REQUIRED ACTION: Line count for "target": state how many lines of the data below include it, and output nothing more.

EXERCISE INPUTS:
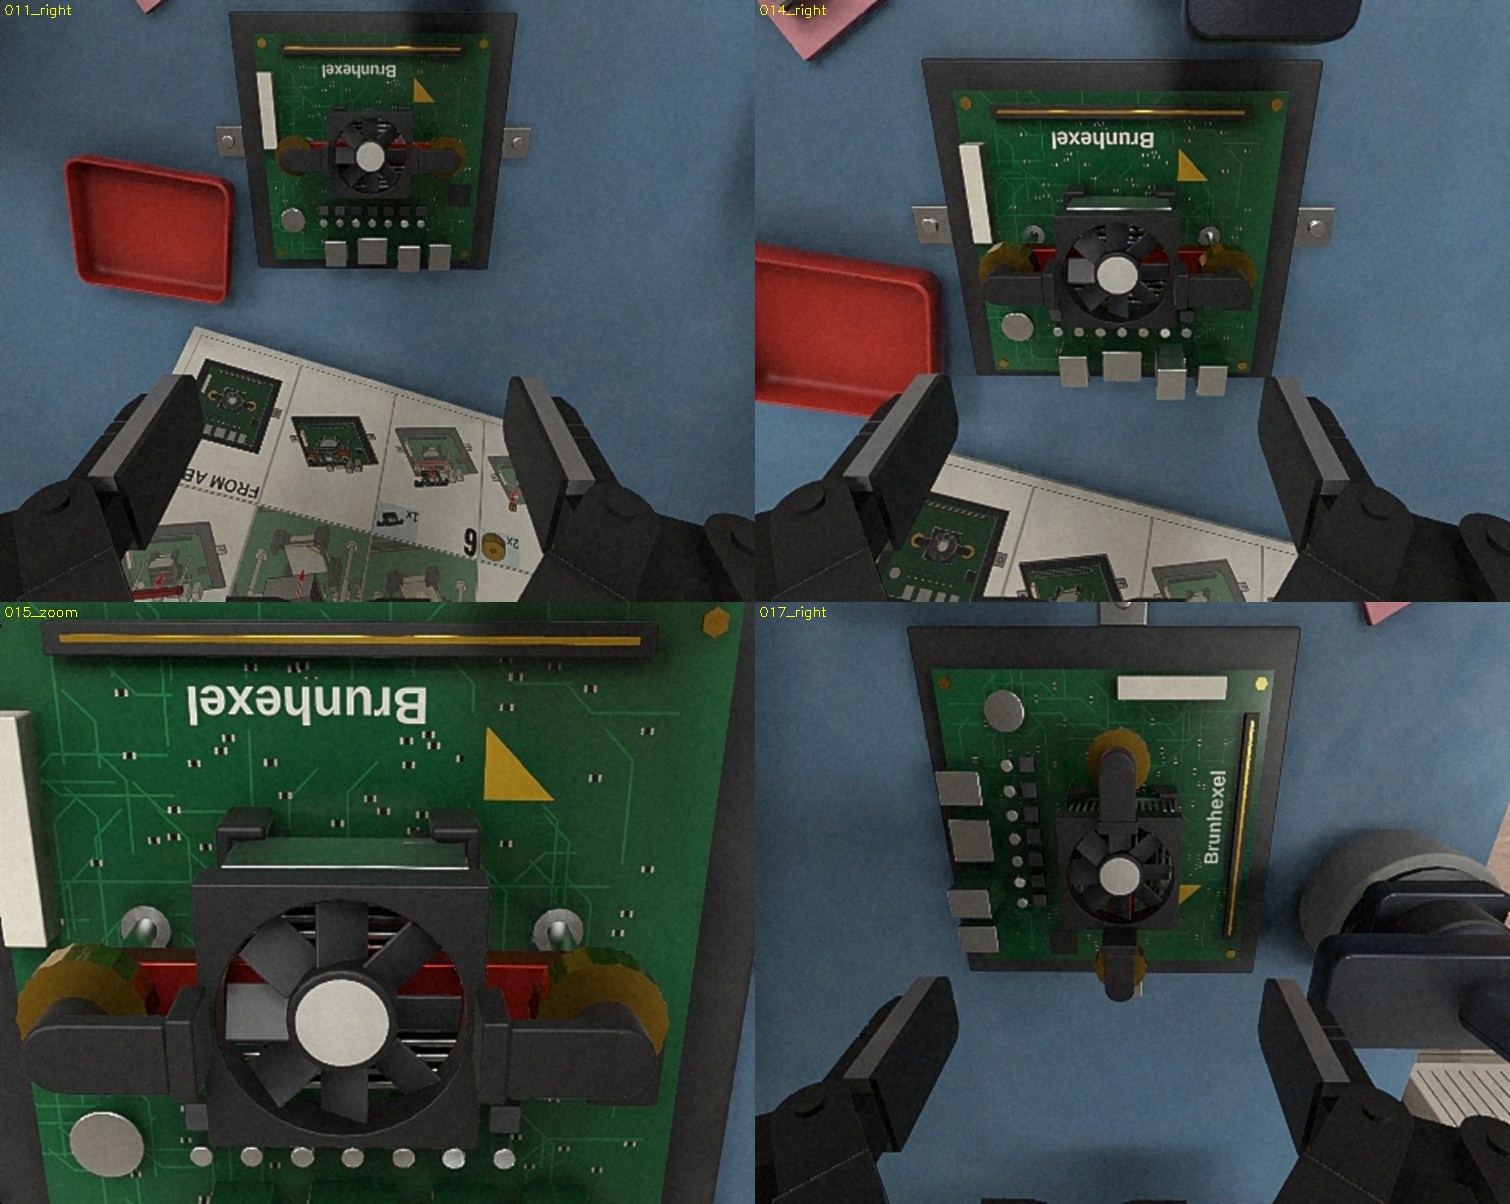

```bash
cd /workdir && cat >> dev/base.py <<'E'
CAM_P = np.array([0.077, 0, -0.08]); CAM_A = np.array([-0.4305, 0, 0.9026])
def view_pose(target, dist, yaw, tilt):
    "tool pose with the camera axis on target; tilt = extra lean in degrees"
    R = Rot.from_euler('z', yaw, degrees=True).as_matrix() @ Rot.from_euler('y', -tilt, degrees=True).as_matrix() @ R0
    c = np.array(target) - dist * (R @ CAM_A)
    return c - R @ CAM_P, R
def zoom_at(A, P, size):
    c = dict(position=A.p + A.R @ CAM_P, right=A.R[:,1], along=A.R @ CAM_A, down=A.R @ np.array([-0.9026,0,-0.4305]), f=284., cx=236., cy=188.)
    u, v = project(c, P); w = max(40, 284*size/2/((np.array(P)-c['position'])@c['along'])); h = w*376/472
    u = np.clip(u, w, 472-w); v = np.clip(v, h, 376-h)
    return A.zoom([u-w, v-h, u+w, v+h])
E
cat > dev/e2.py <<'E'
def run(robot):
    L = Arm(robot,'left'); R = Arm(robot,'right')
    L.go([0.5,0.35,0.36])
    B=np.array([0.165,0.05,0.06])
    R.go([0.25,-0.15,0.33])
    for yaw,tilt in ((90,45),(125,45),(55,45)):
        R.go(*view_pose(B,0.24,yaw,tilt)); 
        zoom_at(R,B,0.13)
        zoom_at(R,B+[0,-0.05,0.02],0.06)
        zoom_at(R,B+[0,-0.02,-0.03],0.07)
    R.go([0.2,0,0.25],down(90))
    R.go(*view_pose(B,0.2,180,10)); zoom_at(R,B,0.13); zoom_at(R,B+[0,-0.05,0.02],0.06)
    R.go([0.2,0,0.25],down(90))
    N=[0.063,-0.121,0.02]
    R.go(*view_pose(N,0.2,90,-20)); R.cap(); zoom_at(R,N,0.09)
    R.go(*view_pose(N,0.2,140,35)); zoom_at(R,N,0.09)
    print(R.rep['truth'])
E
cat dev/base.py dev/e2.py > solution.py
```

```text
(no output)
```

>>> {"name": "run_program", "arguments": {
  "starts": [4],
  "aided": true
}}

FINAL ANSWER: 3